I'm trying to get some clarification on exactly what part of the request
happens inside the xnio worker thread and which part runs inside the
ThreadPoolExecutor. My server bootstrap wraps a number of various
HttpHandlers around the handler that I set into the server builder and I
had originally assumed that those handlers were part of the same handler
chain that invoked the servlet. This appears to not be the case. The
handler chain I pass to the server builder appears to execute as part of
the org.xnio.nio.WorkerThread.run() thread, while my servlet code executes
inside a thread pool executor.
Both stack traces show that there is a chain of handler.handleRequest()
calls, but this duality causes some confusion and troubles for me. It also
seems to explain to an extent why Stuart's previous messages treated the
"servlet" as a concept so far removed from the initial handler chain.
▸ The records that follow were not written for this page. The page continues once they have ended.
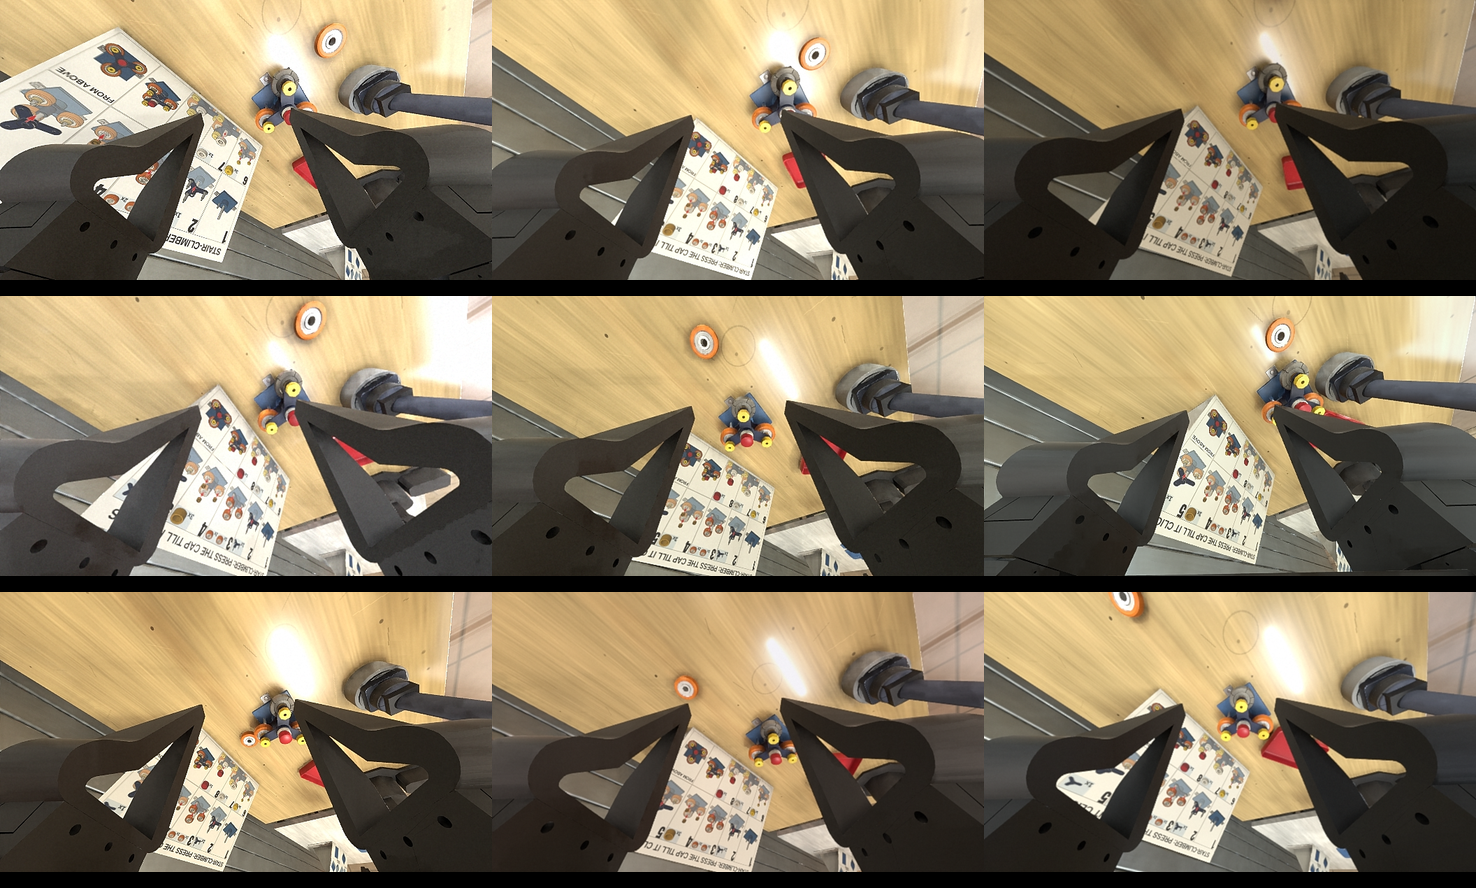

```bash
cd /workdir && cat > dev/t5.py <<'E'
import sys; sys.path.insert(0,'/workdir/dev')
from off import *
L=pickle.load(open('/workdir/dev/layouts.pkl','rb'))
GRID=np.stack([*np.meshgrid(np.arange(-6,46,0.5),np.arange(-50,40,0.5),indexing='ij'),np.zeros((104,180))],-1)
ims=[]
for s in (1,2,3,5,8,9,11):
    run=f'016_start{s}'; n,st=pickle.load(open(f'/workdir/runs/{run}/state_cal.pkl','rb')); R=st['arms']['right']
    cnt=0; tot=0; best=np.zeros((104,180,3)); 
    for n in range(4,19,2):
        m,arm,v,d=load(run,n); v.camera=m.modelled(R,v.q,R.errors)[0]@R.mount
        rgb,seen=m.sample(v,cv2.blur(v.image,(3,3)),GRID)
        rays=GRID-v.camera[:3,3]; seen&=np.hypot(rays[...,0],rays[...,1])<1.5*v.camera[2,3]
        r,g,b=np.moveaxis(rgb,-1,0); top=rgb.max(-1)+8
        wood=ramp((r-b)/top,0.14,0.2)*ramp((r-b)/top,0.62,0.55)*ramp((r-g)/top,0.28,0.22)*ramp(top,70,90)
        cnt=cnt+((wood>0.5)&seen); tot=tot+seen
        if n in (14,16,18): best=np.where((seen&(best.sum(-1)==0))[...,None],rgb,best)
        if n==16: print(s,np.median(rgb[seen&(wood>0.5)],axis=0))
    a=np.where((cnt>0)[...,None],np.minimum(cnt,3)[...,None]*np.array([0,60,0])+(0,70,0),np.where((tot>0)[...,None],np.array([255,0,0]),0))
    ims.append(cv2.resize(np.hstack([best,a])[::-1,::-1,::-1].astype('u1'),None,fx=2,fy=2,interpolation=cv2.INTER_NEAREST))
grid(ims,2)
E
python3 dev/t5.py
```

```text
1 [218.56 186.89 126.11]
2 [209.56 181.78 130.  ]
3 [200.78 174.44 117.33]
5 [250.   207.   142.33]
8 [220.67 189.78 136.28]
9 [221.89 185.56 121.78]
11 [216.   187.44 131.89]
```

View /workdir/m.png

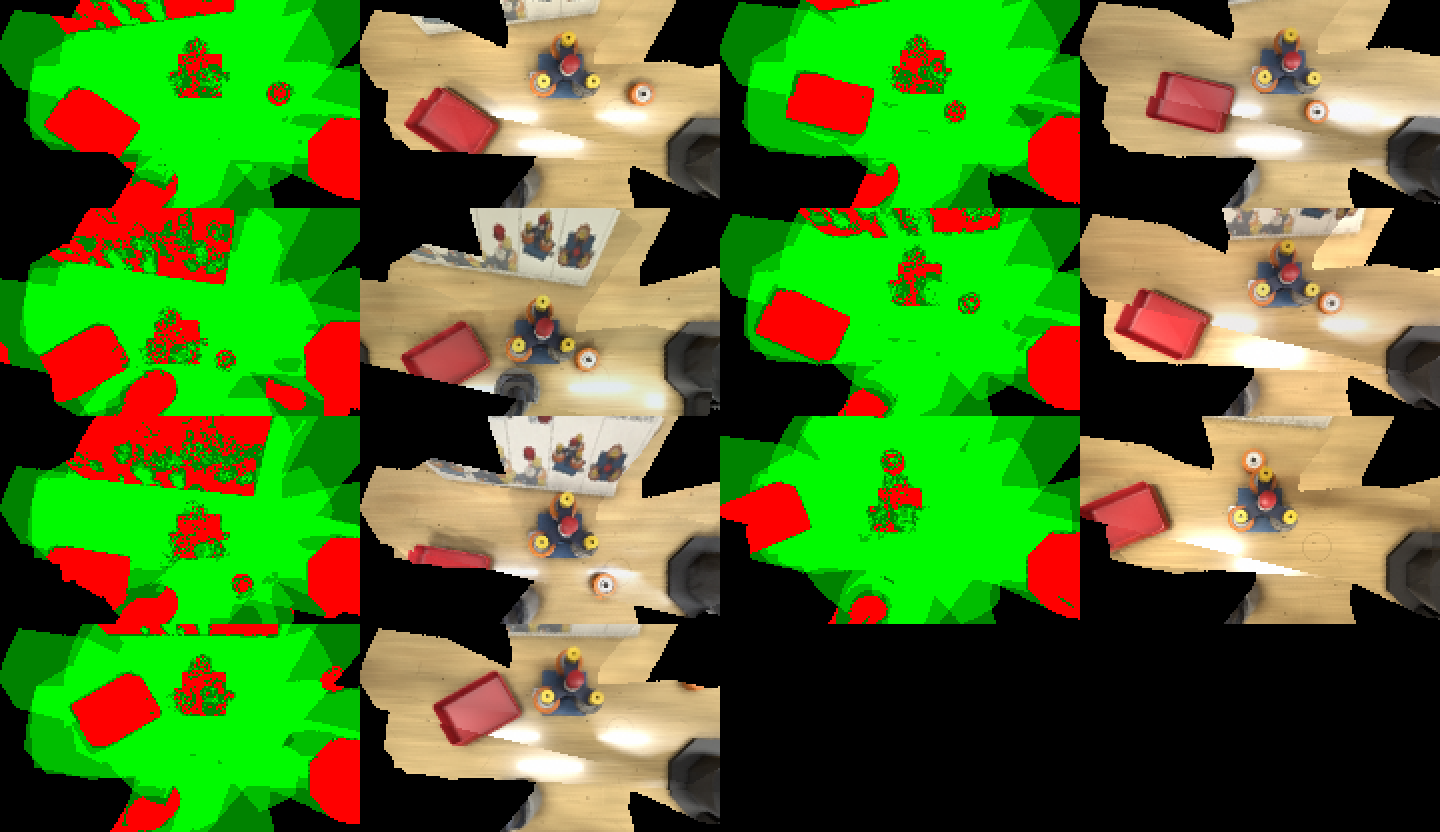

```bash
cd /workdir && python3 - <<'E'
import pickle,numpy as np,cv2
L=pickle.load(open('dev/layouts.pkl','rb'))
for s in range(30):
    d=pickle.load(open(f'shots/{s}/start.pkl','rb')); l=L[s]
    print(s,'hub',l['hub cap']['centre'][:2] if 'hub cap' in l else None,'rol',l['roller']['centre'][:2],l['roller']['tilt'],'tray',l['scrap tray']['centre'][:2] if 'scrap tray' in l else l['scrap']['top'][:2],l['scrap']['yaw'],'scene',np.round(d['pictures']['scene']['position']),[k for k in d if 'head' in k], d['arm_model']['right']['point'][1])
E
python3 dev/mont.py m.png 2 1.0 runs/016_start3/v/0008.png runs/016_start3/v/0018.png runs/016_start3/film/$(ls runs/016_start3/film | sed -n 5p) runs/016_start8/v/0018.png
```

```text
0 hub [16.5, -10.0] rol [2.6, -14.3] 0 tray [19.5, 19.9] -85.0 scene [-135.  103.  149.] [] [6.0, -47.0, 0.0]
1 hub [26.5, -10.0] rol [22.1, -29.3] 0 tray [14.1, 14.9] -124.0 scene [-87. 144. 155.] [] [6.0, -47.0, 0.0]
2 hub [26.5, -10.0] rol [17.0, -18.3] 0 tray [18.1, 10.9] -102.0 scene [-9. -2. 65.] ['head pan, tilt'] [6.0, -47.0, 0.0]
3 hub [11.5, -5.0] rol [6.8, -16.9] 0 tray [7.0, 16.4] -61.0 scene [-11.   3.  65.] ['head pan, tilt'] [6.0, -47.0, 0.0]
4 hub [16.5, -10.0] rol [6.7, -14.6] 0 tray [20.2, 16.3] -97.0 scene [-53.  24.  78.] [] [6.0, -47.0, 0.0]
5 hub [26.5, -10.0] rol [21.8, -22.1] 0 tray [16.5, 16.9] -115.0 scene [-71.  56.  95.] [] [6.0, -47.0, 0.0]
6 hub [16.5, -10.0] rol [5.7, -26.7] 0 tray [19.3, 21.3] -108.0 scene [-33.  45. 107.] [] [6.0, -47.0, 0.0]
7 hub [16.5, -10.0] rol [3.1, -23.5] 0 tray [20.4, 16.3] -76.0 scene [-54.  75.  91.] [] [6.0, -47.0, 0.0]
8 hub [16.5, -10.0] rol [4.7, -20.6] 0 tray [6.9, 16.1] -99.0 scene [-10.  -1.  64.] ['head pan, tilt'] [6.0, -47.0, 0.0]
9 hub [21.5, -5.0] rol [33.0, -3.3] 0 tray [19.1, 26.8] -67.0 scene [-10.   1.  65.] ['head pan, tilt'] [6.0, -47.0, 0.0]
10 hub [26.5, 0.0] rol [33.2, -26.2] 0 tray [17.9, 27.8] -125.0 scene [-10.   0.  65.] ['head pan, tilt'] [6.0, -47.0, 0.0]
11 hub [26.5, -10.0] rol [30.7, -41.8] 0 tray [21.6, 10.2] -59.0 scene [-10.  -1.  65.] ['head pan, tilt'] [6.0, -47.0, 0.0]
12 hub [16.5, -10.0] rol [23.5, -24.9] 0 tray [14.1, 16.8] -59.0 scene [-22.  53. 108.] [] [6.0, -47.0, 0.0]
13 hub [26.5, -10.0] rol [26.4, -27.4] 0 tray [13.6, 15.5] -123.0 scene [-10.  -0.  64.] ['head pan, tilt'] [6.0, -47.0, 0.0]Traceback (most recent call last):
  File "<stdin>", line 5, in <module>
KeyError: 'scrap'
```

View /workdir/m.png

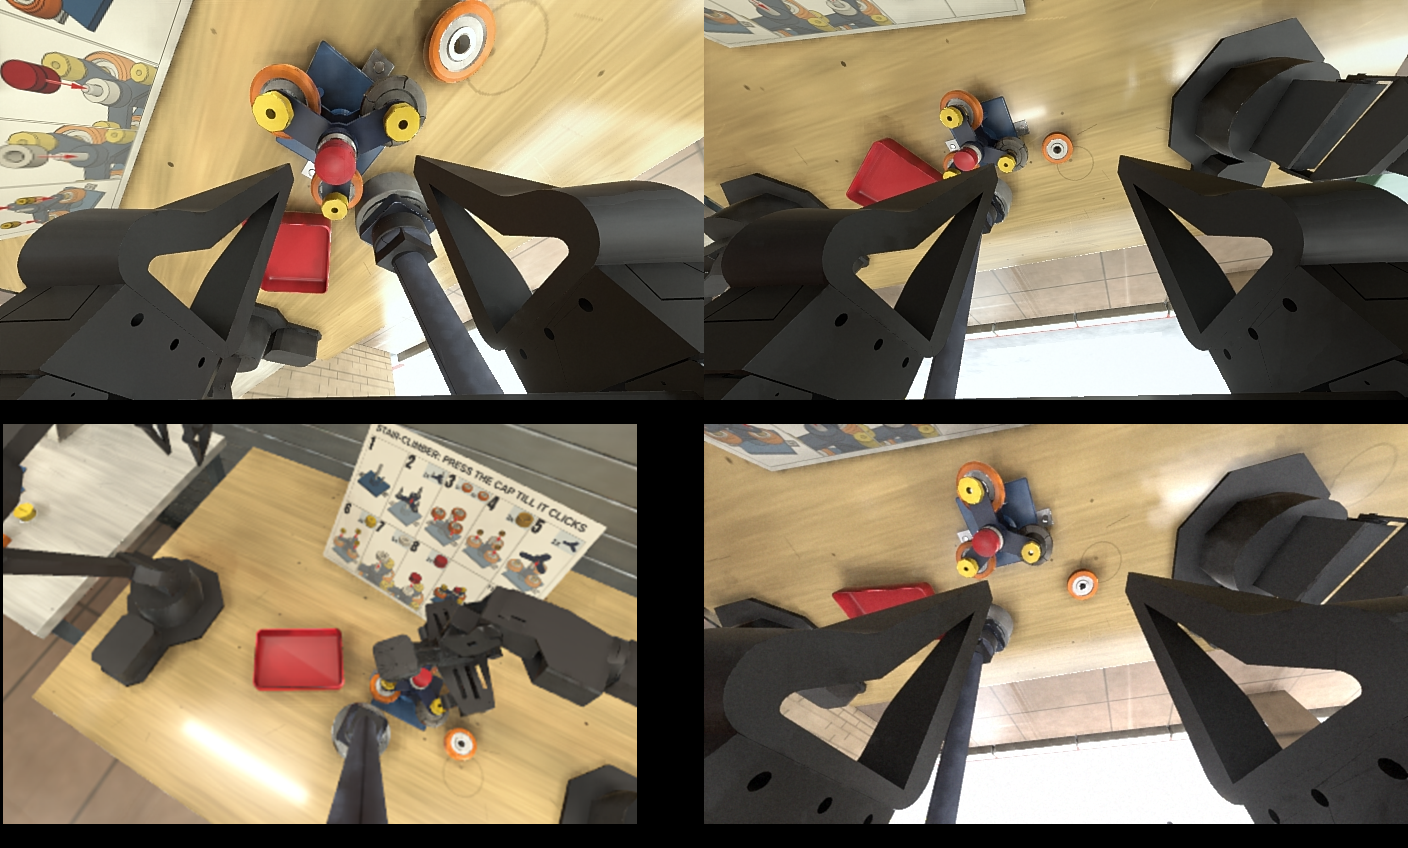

Even docs like the last link I provided above that contain this image...
[image: image.png]
make it sound like there is a single "root handler". However,
*executeRootHandler* appears in the stack traces of both the XNIO worker
as well as during the servlet chain in the thread pool executor.
at
>
io.undertow.server.handlers.SSLHeaderHandler.handleRequest(SSLHeaderHandler.java:105)
> *at io.undertow.server.Connectors.executeRootHandler(Connectors.java:376)*
> at
>
io.undertow.server.protocol.http.HttpReadListener.handleEventWithNoRunningRequest(HttpReadListener.java:255)
at
>
io.undertow.servlet.handlers.ServletInitialHandler$1.handleRequest(ServletInitialHandler.java:99)
> *at io.undertow.server.Connectors.executeRootHandler(Connectors.java:376)*
> at
> io.undertow.server.HttpServerExchange$1.run(HttpServerExchange.java:830)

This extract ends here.